CINCINNATI (TDB) -- A federal appeals court in Ohio has rejected an asylum plea from an Iraqi Christian who said that members of his faith are persecuted by the Islamic majority. The court agreed with the Bush Administration that Samr Faik Hanona's fears could not be legally recognized.
"Even if Hamona could prove past persecution based on political or religious belief, the government has rebutted the presumption that Hamona has a well-founded fear of future persecution because of changed country conditiions in Iraq -- namely the overthrow of the government that had allegedly persecuted Hamona."
The ruling by the 6th U.S. Circuit Court of Appeals in Cincinnati said Iraq's Christians suffered under Saddam Hussein's dictatorship, but the new government has eliminated discrimination as official policy.
The ruling is based on immigration law, and seems tailored to be out of touch with the wider reality of conditions in Iraq. Last year, America's Catholic bishops said Christians persecution in Iraq "had reached a crisis point" and cited the crucifixion of a teenager in Albasra as among several atrocities. The Baghdad government has not been able to ensure safety in the countryside, and U.S. officials including Gen. David Petraeus, the U.S. commander in Iraq, have testified in Washington about the Al Maliki government's lack of effectiveness and shortcomings in areas of security.
The U.S Bishops and the Vatican have been protesting abuses of Christians in Iraq and said last October in a letter to Secretary of State Condoleeza Rice the attacks by islamists were deliberate. About half of Iraq's 1.2 million Christians have fled to refugee camps since the war began in 2003.
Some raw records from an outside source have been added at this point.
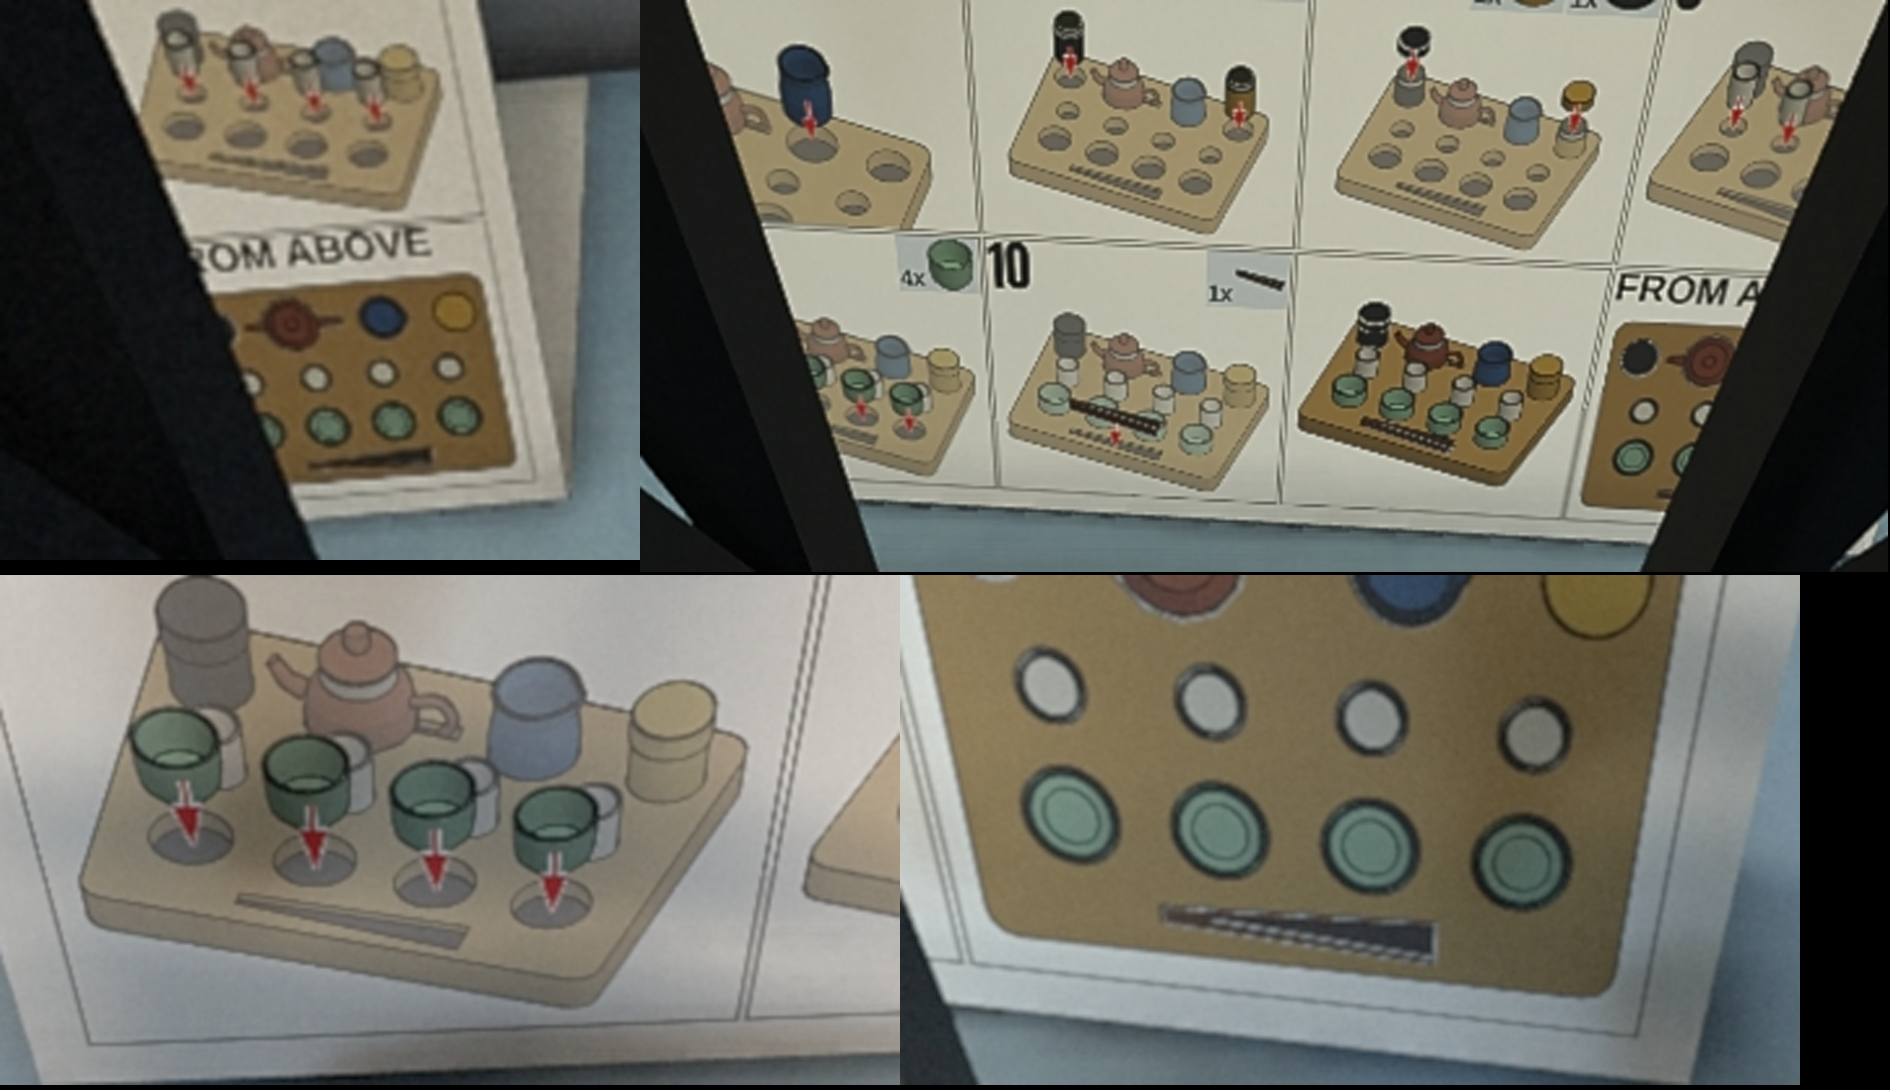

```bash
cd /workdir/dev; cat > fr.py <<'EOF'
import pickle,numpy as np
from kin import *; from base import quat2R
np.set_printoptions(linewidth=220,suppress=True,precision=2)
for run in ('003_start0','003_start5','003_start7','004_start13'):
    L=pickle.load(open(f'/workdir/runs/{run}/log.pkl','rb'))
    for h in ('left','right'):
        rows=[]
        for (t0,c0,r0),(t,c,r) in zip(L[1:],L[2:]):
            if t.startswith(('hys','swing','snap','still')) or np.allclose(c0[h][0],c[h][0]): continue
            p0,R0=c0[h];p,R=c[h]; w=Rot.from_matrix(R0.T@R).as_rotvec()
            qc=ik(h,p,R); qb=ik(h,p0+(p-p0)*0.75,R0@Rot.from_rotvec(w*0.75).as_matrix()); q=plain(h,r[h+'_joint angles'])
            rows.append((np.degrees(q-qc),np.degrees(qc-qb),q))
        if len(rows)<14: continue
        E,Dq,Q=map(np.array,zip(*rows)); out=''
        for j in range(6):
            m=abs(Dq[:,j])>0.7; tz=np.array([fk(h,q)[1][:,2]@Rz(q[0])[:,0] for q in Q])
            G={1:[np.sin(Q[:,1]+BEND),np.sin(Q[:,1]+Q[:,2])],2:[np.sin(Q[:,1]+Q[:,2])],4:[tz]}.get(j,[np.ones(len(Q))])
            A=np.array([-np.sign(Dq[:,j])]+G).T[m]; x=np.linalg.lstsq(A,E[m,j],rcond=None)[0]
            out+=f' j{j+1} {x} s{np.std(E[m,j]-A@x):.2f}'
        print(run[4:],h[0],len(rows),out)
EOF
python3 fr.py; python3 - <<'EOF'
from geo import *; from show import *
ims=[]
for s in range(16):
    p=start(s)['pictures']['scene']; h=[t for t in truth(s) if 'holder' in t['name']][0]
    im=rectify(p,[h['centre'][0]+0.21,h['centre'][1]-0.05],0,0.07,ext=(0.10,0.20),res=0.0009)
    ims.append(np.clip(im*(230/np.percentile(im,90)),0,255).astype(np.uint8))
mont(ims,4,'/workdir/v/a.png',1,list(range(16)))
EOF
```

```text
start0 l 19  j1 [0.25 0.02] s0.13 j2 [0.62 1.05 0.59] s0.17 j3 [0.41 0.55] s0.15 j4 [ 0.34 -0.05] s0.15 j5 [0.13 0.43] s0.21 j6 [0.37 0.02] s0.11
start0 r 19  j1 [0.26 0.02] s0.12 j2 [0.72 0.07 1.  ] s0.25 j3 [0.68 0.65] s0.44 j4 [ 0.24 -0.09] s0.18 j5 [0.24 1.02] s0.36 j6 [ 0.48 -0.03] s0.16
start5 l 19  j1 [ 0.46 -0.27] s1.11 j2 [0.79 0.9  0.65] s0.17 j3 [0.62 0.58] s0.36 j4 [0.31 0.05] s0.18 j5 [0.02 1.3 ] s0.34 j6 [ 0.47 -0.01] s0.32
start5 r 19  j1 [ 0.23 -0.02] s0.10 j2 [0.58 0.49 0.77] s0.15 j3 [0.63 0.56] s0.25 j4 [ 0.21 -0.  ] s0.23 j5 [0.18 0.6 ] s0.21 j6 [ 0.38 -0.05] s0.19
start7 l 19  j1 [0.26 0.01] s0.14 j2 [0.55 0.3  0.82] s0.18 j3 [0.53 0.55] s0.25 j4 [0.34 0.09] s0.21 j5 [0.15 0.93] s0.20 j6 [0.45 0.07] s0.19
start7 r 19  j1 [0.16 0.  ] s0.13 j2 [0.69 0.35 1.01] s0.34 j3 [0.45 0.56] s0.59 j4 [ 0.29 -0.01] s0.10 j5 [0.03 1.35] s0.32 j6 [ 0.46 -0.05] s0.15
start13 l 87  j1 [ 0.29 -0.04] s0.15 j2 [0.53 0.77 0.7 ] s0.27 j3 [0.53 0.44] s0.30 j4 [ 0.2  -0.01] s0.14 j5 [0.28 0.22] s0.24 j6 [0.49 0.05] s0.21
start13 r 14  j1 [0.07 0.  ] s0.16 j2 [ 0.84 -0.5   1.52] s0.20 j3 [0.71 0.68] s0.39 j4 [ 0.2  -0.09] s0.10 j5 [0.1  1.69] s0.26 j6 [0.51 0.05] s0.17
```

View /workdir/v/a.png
"The growing and deliberate targeting of Christians is an ominous sign of the breakdown in Iraqi society of civil order and interreligious respect and represents a grave violation of human rights and religious liberty," Bishp Thomas G. Wenski of Orlando told Rice.
And just last week, a Vatican representative assigned to Iraq's Chaldean Church said, "Nobody can deny that a real persecution of Christians in Iraq is taking place." Iraq's ambassador to the Vatican in July condemned "atrocities" which he acknowledged have taken place. Albert Edward Ismail Yelda told the SIR news agency that terrorists and extremists were responsible and "groups in collusion with and sustained by those who supported the former regime."
The full-text of the federal appeals court ruling is 10 pages long and is available here. It reads as if the three-judge panel was divorced from the current situation Christians face in Iraq, and brushes off concerns that have been raised around the world about the plight of Iraq's Christian community. Instead, the court said Hamona would have to prove that he was being targeted as an individual.
"To qualify as a refugee, Hanona must establish that he would be singled out for persecution. Countrywide anarchy is not a basis for claiming persecution."
And:
"The evidence supported the conclusion that there was no specific threat of persecution directed towards Hanona personally. There was no evidence the new government is aware of his past association with ADM, or would persecute him if they are aware. Moreover, his predictions of 'persecution' against him are phrased in terms of harassment, being disgraced and being insulted, none of which rise to the level of persecution in the asylum context. The evidence supports the BIAs finding that the violence against Christians stems from the high level of violence in Iraq generally."